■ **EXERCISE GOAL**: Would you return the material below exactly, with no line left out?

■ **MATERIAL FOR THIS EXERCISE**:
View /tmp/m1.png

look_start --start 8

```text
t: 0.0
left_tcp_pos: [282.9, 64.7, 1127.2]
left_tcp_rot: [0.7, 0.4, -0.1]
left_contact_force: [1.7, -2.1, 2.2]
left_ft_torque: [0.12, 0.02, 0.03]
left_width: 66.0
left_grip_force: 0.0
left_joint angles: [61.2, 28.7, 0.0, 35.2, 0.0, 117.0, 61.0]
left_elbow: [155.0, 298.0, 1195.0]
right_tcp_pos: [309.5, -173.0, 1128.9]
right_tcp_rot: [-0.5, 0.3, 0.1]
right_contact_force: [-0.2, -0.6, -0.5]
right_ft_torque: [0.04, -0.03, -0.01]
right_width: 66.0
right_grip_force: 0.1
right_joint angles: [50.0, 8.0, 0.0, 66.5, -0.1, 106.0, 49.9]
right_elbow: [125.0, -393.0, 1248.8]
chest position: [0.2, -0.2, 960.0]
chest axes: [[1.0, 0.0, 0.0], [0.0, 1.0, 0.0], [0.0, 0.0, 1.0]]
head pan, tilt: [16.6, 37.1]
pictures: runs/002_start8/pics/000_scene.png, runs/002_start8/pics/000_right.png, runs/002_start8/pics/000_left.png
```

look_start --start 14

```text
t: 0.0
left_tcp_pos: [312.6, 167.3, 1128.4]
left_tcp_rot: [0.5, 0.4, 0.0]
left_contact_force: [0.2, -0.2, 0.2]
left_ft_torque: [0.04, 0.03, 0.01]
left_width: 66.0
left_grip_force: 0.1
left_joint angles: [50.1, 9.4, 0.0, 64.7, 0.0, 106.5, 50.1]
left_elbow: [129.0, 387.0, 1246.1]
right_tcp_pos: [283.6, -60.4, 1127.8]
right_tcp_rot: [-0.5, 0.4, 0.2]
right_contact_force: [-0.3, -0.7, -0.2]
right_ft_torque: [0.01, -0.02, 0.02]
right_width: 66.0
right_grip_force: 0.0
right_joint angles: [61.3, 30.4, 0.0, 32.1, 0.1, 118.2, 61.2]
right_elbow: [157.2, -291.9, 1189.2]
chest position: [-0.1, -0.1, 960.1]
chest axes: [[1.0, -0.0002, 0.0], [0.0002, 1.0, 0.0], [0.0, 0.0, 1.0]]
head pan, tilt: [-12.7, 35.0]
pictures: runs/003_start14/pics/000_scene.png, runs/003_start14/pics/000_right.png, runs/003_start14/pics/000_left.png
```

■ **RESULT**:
View /tmp/m1.png

look_start --start 8

```text
t: 0.0
left_tcp_pos: [282.9, 64.7, 1127.2]
left_tcp_rot: [0.7, 0.4, -0.1]
left_contact_force: [1.7, -2.1, 2.2]
left_ft_torque: [0.12, 0.02, 0.03]
left_width: 66.0
left_grip_force: 0.0
left_joint angles: [61.2, 28.7, 0.0, 35.2, 0.0, 117.0, 61.0]
left_elbow: [155.0, 298.0, 1195.0]
right_tcp_pos: [309.5, -173.0, 1128.9]
right_tcp_rot: [-0.5, 0.3, 0.1]
right_contact_force: [-0.2, -0.6, -0.5]
right_ft_torque: [0.04, -0.03, -0.01]
right_width: 66.0
right_grip_force: 0.1
right_joint angles: [50.0, 8.0, 0.0, 66.5, -0.1, 106.0, 49.9]
right_elbow: [125.0, -393.0, 1248.8]
chest position: [0.2, -0.2, 960.0]
chest axes: [[1.0, 0.0, 0.0], [0.0, 1.0, 0.0], [0.0, 0.0, 1.0]]
head pan, tilt: [16.6, 37.1]
pictures: runs/002_start8/pics/000_scene.png, runs/002_start8/pics/000_right.png, runs/002_start8/pics/000_left.png
```

look_start --start 14

```text
t: 0.0
left_tcp_pos: [312.6, 167.3, 1128.4]
left_tcp_rot: [0.5, 0.4, 0.0]
left_contact_force: [0.2, -0.2, 0.2]
left_ft_torque: [0.04, 0.03, 0.01]
left_width: 66.0
left_grip_force: 0.1
left_joint angles: [50.1, 9.4, 0.0, 64.7, 0.0, 106.5, 50.1]
left_elbow: [129.0, 387.0, 1246.1]
right_tcp_pos: [283.6, -60.4, 1127.8]
right_tcp_rot: [-0.5, 0.4, 0.2]
right_contact_force: [-0.3, -0.7, -0.2]
right_ft_torque: [0.01, -0.02, 0.02]
right_width: 66.0
right_grip_force: 0.0
right_joint angles: [61.3, 30.4, 0.0, 32.1, 0.1, 118.2, 61.2]
right_elbow: [157.2, -291.9, 1189.2]
chest position: [-0.1, -0.1, 960.1]
chest axes: [[1.0, -0.0002, 0.0], [0.0002, 1.0, 0.0], [0.0, 0.0, 1.0]]
head pan, tilt: [-12.7, 35.0]
pictures: runs/003_start14/pics/000_scene.png, runs/003_start14/pics/000_right.png, runs/003_start14/pics/000_left.png
```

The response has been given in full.